As you might already have guessed, all this is so much self-interested nonsense. Digital television is technologically untried, faces all manner of international regulatory hurdles, will probably not be in widespread use until the next century and will only be open to those punters rich enough to shell out hundreds of pounds on a converter for their television set.

By contrast, Channel 5 would be free and could be on air by the autumn of next year, boosting by a quarter the choice of terrestrial channels for the 67 per cent of the population that could receive it.

Nor is there any truth in the contention that the Government is faced with a simple choice between Channel 5 and digital. As the MAI/Time Warner/Pearson consortium that wants to bid for it has already shown, it is perfectly possible to have both.

Unfortunately, both the BBC and ITV have a powerful friend at court. Michael Heseltine, the President of the Board of Trade, is dying to poach broadcasting from the Department of National Heritage.
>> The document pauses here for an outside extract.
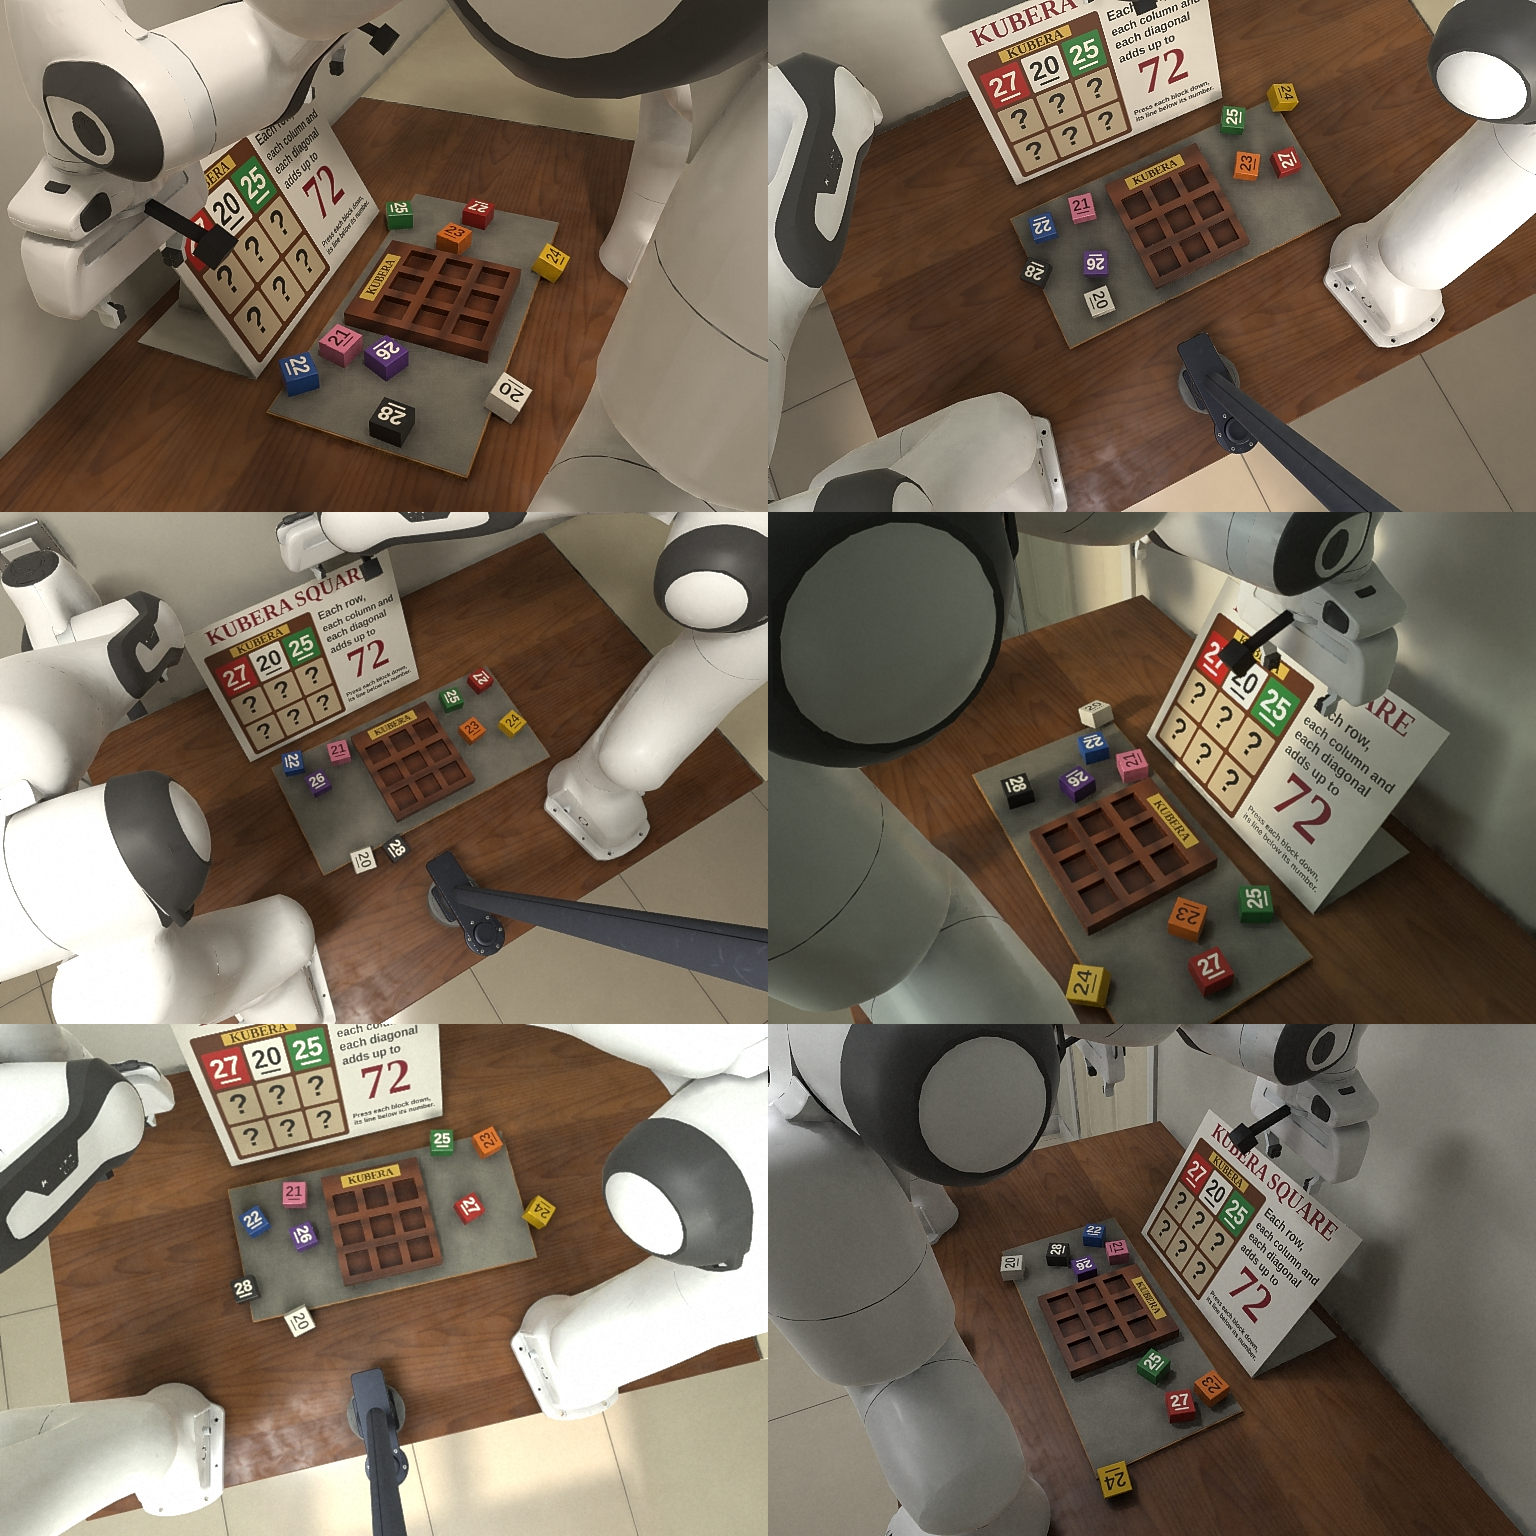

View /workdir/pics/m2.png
Digital television is a perfect cause for him to champion as he seeks to expand the DTI's sphere of influence.

His foot is already in the Channel 5 versus digital door. The DTI is responsible for allocating broadcasting frequencies. If Heritage decides to re-advertise Channel 5, it can only do so if the DTI gives it the frequencies.

Digital television is in any case an ideal subject for Mr Heseltine to practice his interventionist muscles on. He can already validly claim to have the right to speak on behalf of digital equipment manufacturers; before anyone knows what is happening, he will have the entire broadcasting world within the ambit of the Department of Trade and Industry.

So who is going to stand up for Channel 5 (and the interests of the ordinary viewer) in the face of such blatant self- interest? The Independent Television Commission is in favour of Channel 5, but is hardly a match for powerful politicians and Machiavellian television moguls. The Department for National Heritage, then? Perhaps better not; with friends like that, who needs enemies?

Channel 5's promoters are hoping that the Prime Minister will step in and overrule Mr Heseltine. To do so might actually be a populist goal of some proportion. Don't count on John Major spotting the opportunity, however.